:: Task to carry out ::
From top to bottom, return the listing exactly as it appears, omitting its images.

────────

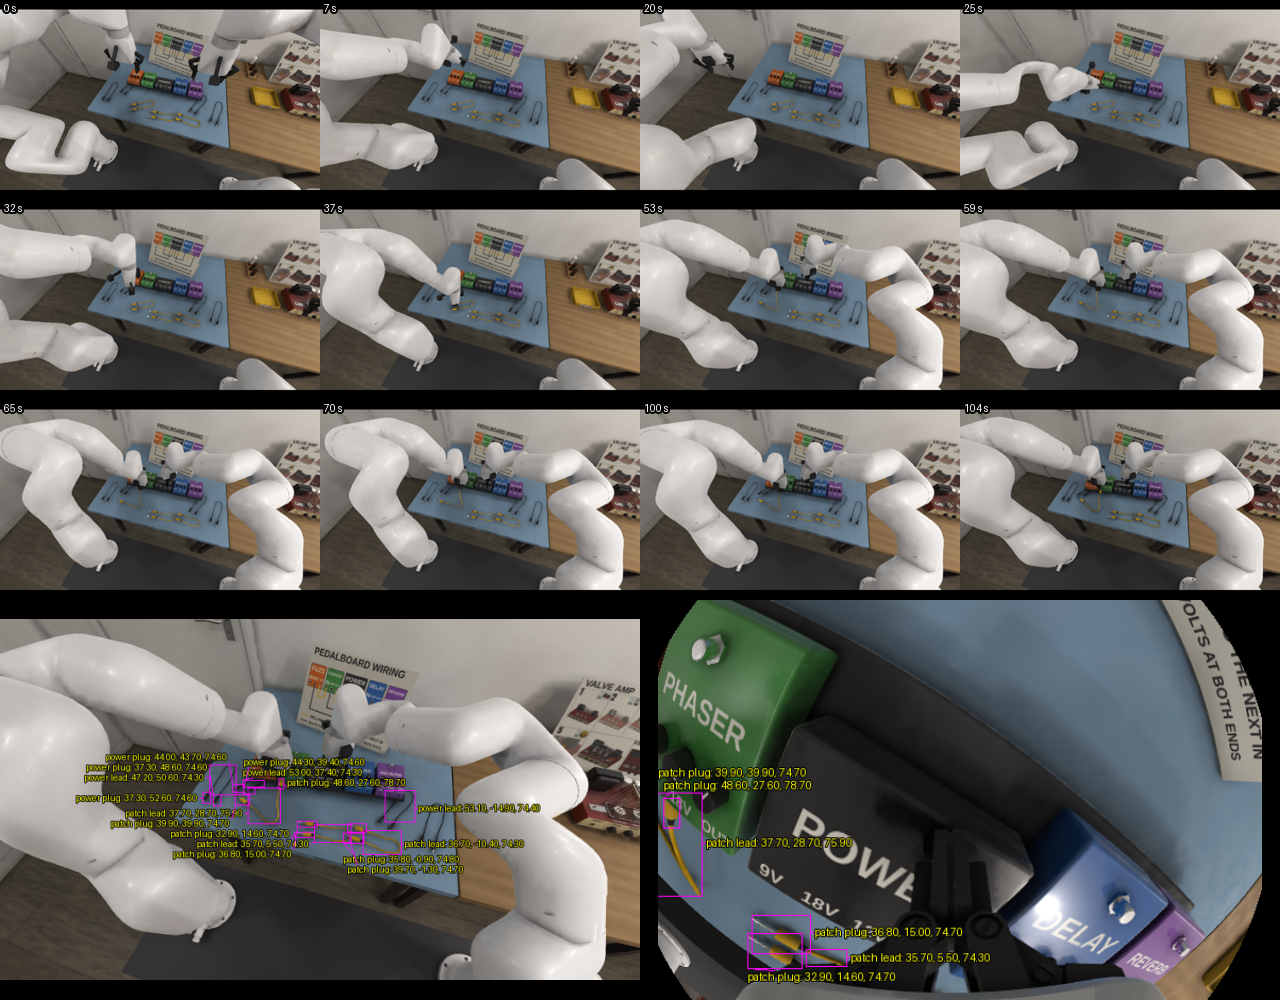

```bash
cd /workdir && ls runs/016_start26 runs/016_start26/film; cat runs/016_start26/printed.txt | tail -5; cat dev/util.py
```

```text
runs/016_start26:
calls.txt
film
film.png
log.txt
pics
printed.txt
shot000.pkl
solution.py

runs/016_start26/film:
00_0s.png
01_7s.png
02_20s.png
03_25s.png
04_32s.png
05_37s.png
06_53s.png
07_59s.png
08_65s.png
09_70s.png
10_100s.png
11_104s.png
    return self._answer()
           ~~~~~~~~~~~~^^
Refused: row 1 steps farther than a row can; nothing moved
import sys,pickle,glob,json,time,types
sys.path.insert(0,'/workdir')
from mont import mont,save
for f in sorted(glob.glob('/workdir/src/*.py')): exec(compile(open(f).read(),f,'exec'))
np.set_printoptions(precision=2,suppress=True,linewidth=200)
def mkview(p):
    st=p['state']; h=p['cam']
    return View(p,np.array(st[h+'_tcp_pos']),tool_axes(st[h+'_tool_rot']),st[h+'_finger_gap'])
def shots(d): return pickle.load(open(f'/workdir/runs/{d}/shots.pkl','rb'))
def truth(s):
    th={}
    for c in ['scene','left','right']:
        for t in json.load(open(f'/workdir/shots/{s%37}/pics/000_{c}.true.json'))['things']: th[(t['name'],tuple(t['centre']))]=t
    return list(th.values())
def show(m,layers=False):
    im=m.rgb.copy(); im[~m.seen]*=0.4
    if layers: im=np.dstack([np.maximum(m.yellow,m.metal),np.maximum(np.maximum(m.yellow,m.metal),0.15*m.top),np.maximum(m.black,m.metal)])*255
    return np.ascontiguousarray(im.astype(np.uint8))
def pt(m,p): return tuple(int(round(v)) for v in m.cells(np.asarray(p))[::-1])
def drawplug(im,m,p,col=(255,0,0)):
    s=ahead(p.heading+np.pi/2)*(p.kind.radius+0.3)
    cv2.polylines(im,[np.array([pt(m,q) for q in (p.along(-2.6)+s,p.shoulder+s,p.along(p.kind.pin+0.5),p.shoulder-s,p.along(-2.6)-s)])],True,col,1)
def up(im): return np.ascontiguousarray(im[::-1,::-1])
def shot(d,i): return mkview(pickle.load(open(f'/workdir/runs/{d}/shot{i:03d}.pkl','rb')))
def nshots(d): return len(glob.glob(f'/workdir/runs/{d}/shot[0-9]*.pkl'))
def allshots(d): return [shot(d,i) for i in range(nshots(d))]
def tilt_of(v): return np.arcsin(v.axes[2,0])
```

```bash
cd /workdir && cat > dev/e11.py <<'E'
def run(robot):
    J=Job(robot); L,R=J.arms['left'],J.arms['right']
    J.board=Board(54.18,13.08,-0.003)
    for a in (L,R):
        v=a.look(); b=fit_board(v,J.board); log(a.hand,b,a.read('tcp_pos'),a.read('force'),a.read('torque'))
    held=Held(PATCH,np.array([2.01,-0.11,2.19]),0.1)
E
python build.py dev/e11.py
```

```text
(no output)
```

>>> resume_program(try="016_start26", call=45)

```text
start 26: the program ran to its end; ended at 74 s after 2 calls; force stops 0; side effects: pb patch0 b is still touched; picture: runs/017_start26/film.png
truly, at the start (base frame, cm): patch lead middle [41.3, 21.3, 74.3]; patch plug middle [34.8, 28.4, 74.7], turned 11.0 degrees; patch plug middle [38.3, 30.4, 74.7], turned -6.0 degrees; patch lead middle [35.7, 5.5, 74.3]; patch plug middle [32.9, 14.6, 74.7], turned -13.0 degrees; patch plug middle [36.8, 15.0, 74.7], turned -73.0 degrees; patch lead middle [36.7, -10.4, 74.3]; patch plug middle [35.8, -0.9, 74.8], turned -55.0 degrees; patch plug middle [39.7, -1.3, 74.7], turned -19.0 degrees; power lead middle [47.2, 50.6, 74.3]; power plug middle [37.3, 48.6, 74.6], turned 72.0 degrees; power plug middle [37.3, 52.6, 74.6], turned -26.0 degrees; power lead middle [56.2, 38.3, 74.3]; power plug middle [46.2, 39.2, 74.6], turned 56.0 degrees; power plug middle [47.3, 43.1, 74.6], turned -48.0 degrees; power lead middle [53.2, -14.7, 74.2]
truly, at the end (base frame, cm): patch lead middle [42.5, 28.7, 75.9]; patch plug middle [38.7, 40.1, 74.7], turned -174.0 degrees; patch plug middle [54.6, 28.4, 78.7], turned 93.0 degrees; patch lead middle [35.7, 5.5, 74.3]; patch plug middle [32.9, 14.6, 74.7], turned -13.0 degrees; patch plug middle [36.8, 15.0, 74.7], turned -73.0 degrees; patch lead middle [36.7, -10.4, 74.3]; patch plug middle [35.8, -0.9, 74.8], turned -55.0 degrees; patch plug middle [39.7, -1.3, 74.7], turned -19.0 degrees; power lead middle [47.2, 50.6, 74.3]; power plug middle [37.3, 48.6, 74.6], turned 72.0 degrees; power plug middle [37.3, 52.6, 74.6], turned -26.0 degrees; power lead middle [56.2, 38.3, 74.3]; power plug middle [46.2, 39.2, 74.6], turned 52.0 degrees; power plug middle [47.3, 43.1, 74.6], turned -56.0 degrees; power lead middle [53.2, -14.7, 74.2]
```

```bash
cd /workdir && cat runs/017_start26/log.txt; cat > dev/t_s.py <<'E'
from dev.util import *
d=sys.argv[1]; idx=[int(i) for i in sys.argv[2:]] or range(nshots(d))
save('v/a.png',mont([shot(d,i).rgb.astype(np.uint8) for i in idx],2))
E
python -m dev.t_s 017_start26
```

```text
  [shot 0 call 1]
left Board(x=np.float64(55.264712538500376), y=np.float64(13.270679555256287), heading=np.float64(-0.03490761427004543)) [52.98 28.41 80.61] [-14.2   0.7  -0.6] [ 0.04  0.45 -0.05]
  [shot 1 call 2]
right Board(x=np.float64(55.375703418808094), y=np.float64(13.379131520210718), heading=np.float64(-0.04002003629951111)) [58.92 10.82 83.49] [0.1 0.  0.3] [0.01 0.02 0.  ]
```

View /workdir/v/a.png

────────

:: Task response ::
```bash
cd /workdir && ls runs/016_start26 runs/016_start26/film; cat runs/016_start26/printed.txt | tail -5; cat dev/util.py
```

```text
runs/016_start26:
calls.txt
film
film.png
log.txt
pics
printed.txt
shot000.pkl
solution.py

runs/016_start26/film:
00_0s.png
01_7s.png
02_20s.png
03_25s.png
04_32s.png
05_37s.png
06_53s.png
07_59s.png
08_65s.png
09_70s.png
10_100s.png
11_104s.png
    return self._answer()
           ~~~~~~~~~~~~^^
Refused: row 1 steps farther than a row can; nothing moved
import sys,pickle,glob,json,time,types
sys.path.insert(0,'/workdir')
from mont import mont,save
for f in sorted(glob.glob('/workdir/src/*.py')): exec(compile(open(f).read(),f,'exec'))
np.set_printoptions(precision=2,suppress=True,linewidth=200)
def mkview(p):
    st=p['state']; h=p['cam']
    return View(p,np.array(st[h+'_tcp_pos']),tool_axes(st[h+'_tool_rot']),st[h+'_finger_gap'])
def shots(d): return pickle.load(open(f'/workdir/runs/{d}/shots.pkl','rb'))
def truth(s):
    th={}
    for c in ['scene','left','right']:
        for t in json.load(open(f'/workdir/shots/{s%37}/pics/000_{c}.true.json'))['things']: th[(t['name'],tuple(t['centre']))]=t
    return list(th.values())
def show(m,layers=False):
    im=m.rgb.copy(); im[~m.seen]*=0.4
    if layers: im=np.dstack([np.maximum(m.yellow,m.metal),np.maximum(np.maximum(m.yellow,m.metal),0.15*m.top),np.maximum(m.black,m.metal)])*255
    return np.ascontiguousarray(im.astype(np.uint8))
def pt(m,p): return tuple(int(round(v)) for v in m.cells(np.asarray(p))[::-1])
def drawplug(im,m,p,col=(255,0,0)):
    s=ahead(p.heading+np.pi/2)*(p.kind.radius+0.3)
    cv2.polylines(im,[np.array([pt(m,q) for q in (p.along(-2.6)+s,p.shoulder+s,p.along(p.kind.pin+0.5),p.shoulder-s,p.along(-2.6)-s)])],True,col,1)
def up(im): return np.ascontiguousarray(im[::-1,::-1])
def shot(d,i): return mkview(pickle.load(open(f'/workdir/runs/{d}/shot{i:03d}.pkl','rb')))
def nshots(d): return len(glob.glob(f'/workdir/runs/{d}/shot[0-9]*.pkl'))
def allshots(d): return [shot(d,i) for i in range(nshots(d))]
def tilt_of(v): return np.arcsin(v.axes[2,0])
```

```bash
cd /workdir && cat > dev/e11.py <<'E'
def run(robot):
    J=Job(robot); L,R=J.arms['left'],J.arms['right']
    J.board=Board(54.18,13.08,-0.003)
    for a in (L,R):
        v=a.look(); b=fit_board(v,J.board); log(a.hand,b,a.read('tcp_pos'),a.read('force'),a.read('torque'))
    held=Held(PATCH,np.array([2.01,-0.11,2.19]),0.1)
E
python build.py dev/e11.py
```

```text
(no output)
```

>>> resume_program(try="016_start26", call=45)

```text
start 26: the program ran to its end; ended at 74 s after 2 calls; force stops 0; side effects: pb patch0 b is still touched; picture: runs/017_start26/film.png
truly, at the start (base frame, cm): patch lead middle [41.3, 21.3, 74.3]; patch plug middle [34.8, 28.4, 74.7], turned 11.0 degrees; patch plug middle [38.3, 30.4, 74.7], turned -6.0 degrees; patch lead middle [35.7, 5.5, 74.3]; patch plug middle [32.9, 14.6, 74.7], turned -13.0 degrees; patch plug middle [36.8, 15.0, 74.7], turned -73.0 degrees; patch lead middle [36.7, -10.4, 74.3]; patch plug middle [35.8, -0.9, 74.8], turned -55.0 degrees; patch plug middle [39.7, -1.3, 74.7], turned -19.0 degrees; power lead middle [47.2, 50.6, 74.3]; power plug middle [37.3, 48.6, 74.6], turned 72.0 degrees; power plug middle [37.3, 52.6, 74.6], turned -26.0 degrees; power lead middle [56.2, 38.3, 74.3]; power plug middle [46.2, 39.2, 74.6], turned 56.0 degrees; power plug middle [47.3, 43.1, 74.6], turned -48.0 degrees; power lead middle [53.2, -14.7, 74.2]
truly, at the end (base frame, cm): patch lead middle [42.5, 28.7, 75.9]; patch plug middle [38.7, 40.1, 74.7], turned -174.0 degrees; patch plug middle [54.6, 28.4, 78.7], turned 93.0 degrees; patch lead middle [35.7, 5.5, 74.3]; patch plug middle [32.9, 14.6, 74.7], turned -13.0 degrees; patch plug middle [36.8, 15.0, 74.7], turned -73.0 degrees; patch lead middle [36.7, -10.4, 74.3]; patch plug middle [35.8, -0.9, 74.8], turned -55.0 degrees; patch plug middle [39.7, -1.3, 74.7], turned -19.0 degrees; power lead middle [47.2, 50.6, 74.3]; power plug middle [37.3, 48.6, 74.6], turned 72.0 degrees; power plug middle [37.3, 52.6, 74.6], turned -26.0 degrees; power lead middle [56.2, 38.3, 74.3]; power plug middle [46.2, 39.2, 74.6], turned 52.0 degrees; power plug middle [47.3, 43.1, 74.6], turned -56.0 degrees; power lead middle [53.2, -14.7, 74.2]
```

```bash
cd /workdir && cat runs/017_start26/log.txt; cat > dev/t_s.py <<'E'
from dev.util import *
d=sys.argv[1]; idx=[int(i) for i in sys.argv[2:]] or range(nshots(d))
save('v/a.png',mont([shot(d,i).rgb.astype(np.uint8) for i in idx],2))
E
python -m dev.t_s 017_start26
```

```text
  [shot 0 call 1]
left Board(x=np.float64(55.264712538500376), y=np.float64(13.270679555256287), heading=np.float64(-0.03490761427004543)) [52.98 28.41 80.61] [-14.2   0.7  -0.6] [ 0.04  0.45 -0.05]
  [shot 1 call 2]
right Board(x=np.float64(55.375703418808094), y=np.float64(13.379131520210718), heading=np.float64(-0.04002003629951111)) [58.92 10.82 83.49] [0.1 0.  0.3] [0.01 0.02 0.  ]
```

View /workdir/v/a.png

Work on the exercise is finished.